If you were to describe the place where wicked people go, how would you describe it? Bildad has a go — unfortunately, it’s not really what his friend Job needed to hear.

Previously:
1:1-5  |  1:6-12  |  1:13-22  |  2:1-6  |  2:7-13  |  3:1-10  |  3:11-26  |  4  |  5:1-7  |  5:8-27  |  6  |  7  |  8:1-7  |  8:8-22  |  9  |  10  |  11  |  12  |  13:1-16  |  13:17-14:22  |  15  |  16  | 17 |

Translation:

18:1 Then Bildad the Shuhite answered, saying:

2 “Until when will you (pl.) hunt (lit: set a snare) for words?
Consider, and then we speak.
3 Why are we counted like cattle?
Why are we stupid in your eyes?

4 One who tears his soul in his anger — for your sake will the earth be forsaken?
And the rock removed from its place?

  • Verse 2 begins as Bildad accuses Job and any supporting his argument (the you is plural) of playing games with words (using the imagery of hunting as sport)
  • Verse 3 could be retranslated: “Are we as dumb as cows?”
  • Essentially, Bildad is accusing Job of challenging the foundations of the world by his protests of innocence.
  • Instead of disrupting the “place” (Hb: makom) of the earth, Bildad instead invites Job into the place where wicked men live (in his neat moral universe) – cue verses 5-21
  • Christopher Ash (Wisdom of the Cross, 201) has a good analogy, following the idea of “place”: “Bildad is the moral equivalent of the very house-proud person… Job, they think, is like a rude guest who comes in and wants to trash the place.”

5 “Moreover, the light of wicked men is put out;
And it does not shine, the fire of his flame.

6 The light darkens in his tent;
And his lamp above him is put out.

  • Firstly, Bildad preaches that wicked men have not even a hint of light when they die. It is put out, or extinguished (v5, v6)
  • Bildad, having heard Job wish to “make his bed in the darkness” (17:13), asserts only wicked people go there — “Job, you must be wicked.”

7 “His strong steps are restricted;
His counsel casts him down.

8 For he is cast into a net at his feet;
And he wanders over netting.

9 It seizes by the heel — a trap;
It grips him — a snare.
10 Hidden in the ground in his rope,
And his trap [is] upon the path.

  • In these verses the key idea is the trap (“net” in v8, “snare” in v9, “rope” in v10). The wicked one struts around strongly, but he is caught. He cannot escape.
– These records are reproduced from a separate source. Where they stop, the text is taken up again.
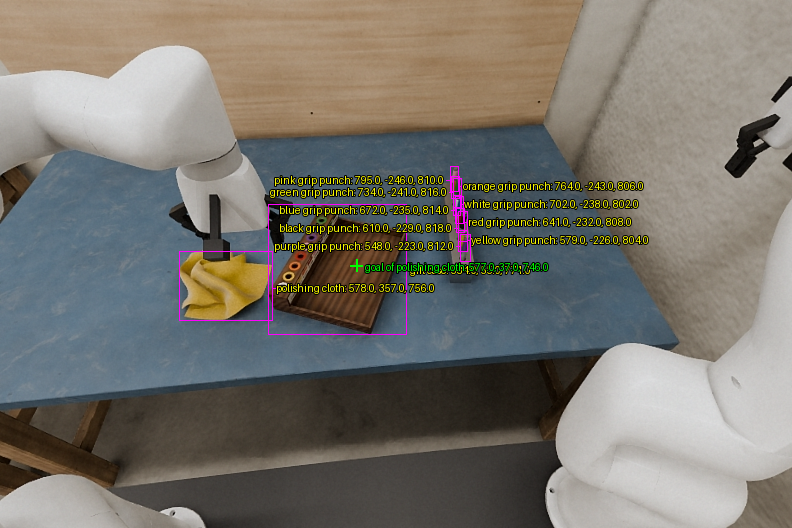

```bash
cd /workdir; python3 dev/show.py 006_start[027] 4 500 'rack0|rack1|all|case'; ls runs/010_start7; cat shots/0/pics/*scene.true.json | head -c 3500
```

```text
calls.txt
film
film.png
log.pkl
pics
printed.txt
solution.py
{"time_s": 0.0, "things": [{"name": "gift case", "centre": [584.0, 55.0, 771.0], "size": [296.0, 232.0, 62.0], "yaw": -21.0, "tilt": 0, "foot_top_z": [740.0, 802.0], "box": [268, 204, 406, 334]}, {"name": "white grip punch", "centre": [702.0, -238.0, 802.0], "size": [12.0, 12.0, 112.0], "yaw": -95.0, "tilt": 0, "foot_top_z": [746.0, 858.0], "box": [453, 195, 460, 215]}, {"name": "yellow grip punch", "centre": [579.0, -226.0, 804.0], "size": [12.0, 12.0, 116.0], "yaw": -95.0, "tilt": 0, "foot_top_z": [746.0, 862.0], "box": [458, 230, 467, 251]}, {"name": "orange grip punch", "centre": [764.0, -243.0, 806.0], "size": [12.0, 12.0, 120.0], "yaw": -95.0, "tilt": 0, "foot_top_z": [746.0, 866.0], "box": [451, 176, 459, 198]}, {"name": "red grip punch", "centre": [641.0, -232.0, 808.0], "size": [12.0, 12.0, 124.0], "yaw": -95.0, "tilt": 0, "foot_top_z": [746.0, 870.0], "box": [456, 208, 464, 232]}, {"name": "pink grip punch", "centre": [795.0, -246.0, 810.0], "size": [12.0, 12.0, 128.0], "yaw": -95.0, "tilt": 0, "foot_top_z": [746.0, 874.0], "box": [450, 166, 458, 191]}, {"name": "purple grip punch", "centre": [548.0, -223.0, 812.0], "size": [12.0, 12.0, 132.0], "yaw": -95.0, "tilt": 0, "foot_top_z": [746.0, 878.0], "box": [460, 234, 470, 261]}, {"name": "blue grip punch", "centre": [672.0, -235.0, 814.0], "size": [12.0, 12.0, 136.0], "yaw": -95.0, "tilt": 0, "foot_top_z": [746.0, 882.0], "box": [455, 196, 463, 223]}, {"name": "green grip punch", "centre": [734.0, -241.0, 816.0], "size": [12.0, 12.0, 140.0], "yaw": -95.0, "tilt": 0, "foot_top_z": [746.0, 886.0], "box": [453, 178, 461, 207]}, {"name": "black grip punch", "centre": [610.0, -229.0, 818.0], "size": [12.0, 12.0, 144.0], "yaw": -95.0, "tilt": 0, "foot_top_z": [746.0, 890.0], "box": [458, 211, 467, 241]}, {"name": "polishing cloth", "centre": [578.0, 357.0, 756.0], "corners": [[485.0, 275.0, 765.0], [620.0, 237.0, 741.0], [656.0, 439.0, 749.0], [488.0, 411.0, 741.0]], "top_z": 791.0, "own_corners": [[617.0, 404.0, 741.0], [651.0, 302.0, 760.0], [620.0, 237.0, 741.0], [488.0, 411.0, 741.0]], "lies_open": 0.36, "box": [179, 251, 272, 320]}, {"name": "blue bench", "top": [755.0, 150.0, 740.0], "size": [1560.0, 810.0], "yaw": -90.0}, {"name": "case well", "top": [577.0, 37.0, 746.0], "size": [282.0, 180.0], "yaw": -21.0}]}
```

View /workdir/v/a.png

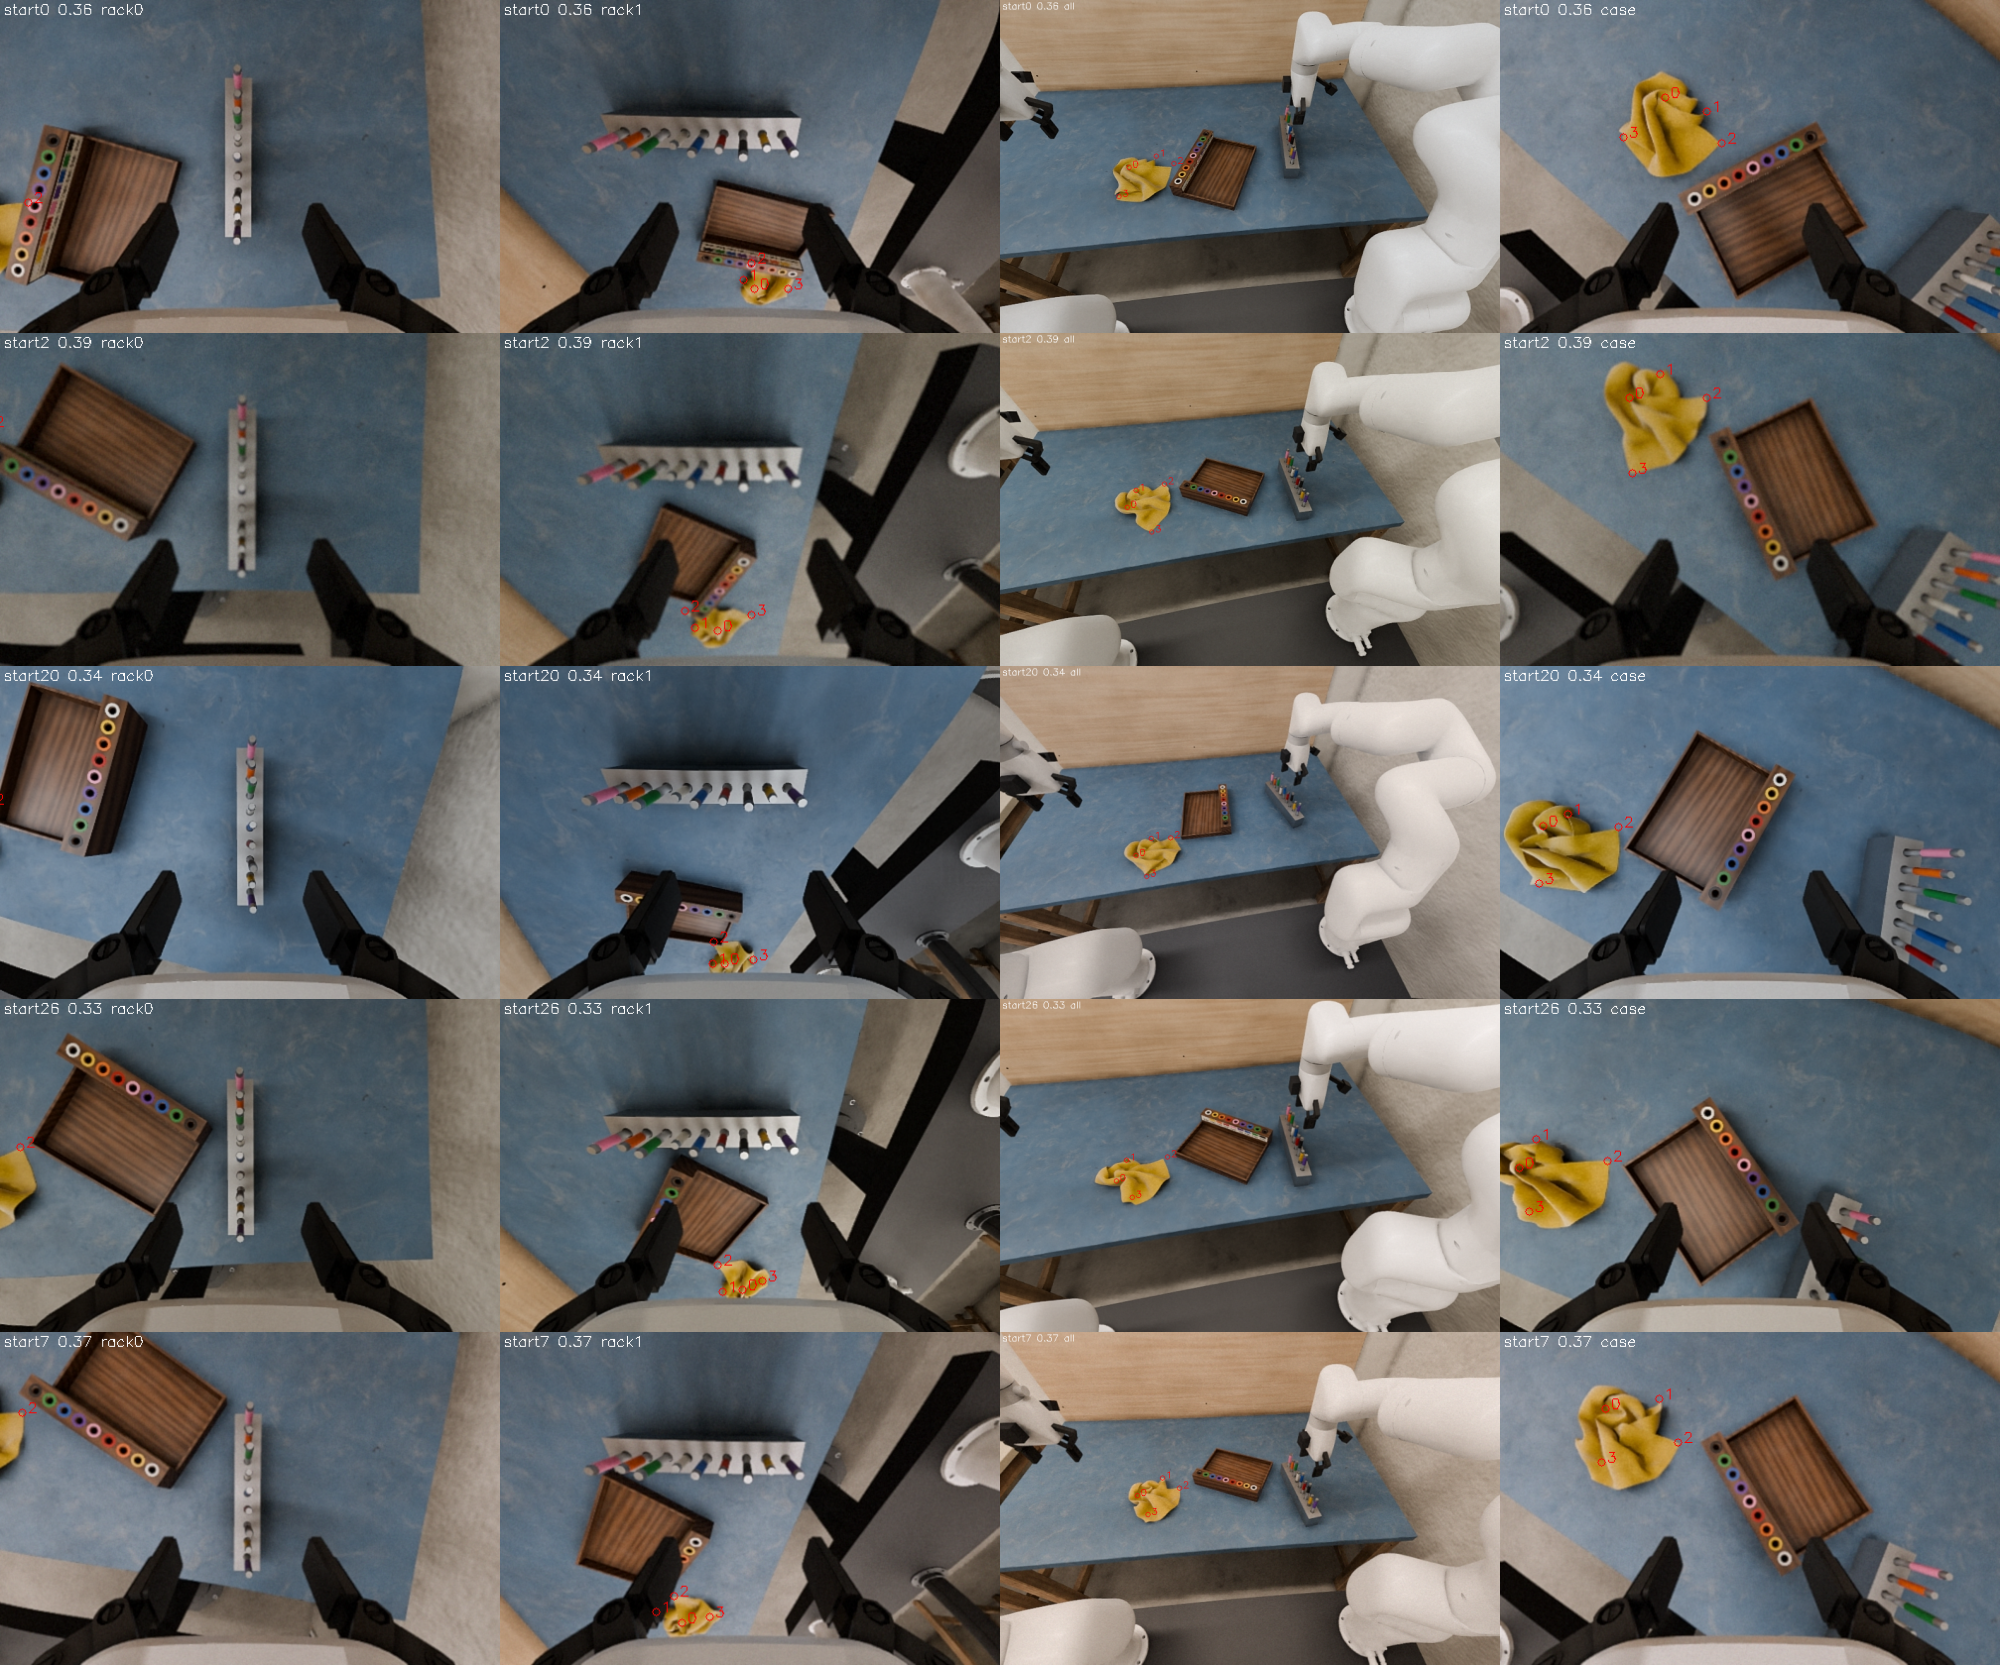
11 “Terrors all around scare him,
And chase him at his feet.
12 His strength is famished;
And calamity ready for his stumbling.
13 It consumes layers (lit: limbs) of his skin;
It consumes his limbs — the firstborn of death.
14 He will be torn from the tent of his confidence;
And brought to the king of terrors.
15 It dwells in his tent, [they] that are not his(?);
Scattered upon his dwelling [is] sulphur.
16 From beneath, his roots dry up;
From above it withers, his branches.

  • Is this place Hell? We need to be careful not to import New Testament terminology anachronistically. But it’s certainly a description of a grim post-mortem reality for the wicked. Bildad is channelling Jonathan Edward’s “Sinners at the Hands of an Angry God” here.

17 “His memory perishes from the earth;
And he has no name in public (lit: upon the face of outside).
18 They will thrust him from light to darkness;
And from the world they will banish him.
19 There is no offspring for him and no posterity among his people;
No survivor in the places he sojourned.
20 Over his days, those of the west are appalled;
And those of the east are gripped [with] horror.
21 Surely this is the dwelling place of an unjust one,
And [those in] this place does not know God.

  • The point of Bildad’s lengthy description of these terrors is that he assumes Job’s feelings of despair is proof he belongs in this terrifying place.
  • But Bildad is wrong that Job deserves to go there – we are told repeatedly that he is “blameless and upright, fearing God and turning away from evil” (1:1). His neat and tidy logic is a bit housebound, and does not fit in the real world out there.
  • There is a danger too in our lives when we take theoretical truths and make them the lens that we judge another person’s attitudes and actions. Once I told a friend who was under a heavy weight of despair, “I think you’re suffering because you love money too much.” Needless to say, it didn’t go down well. It’s certainly true people can suffer from loving money too much. But it wasn’t right for me to use that logic and misapply it on a friend whose circumstances and heart attitudes weren’t fully known to me.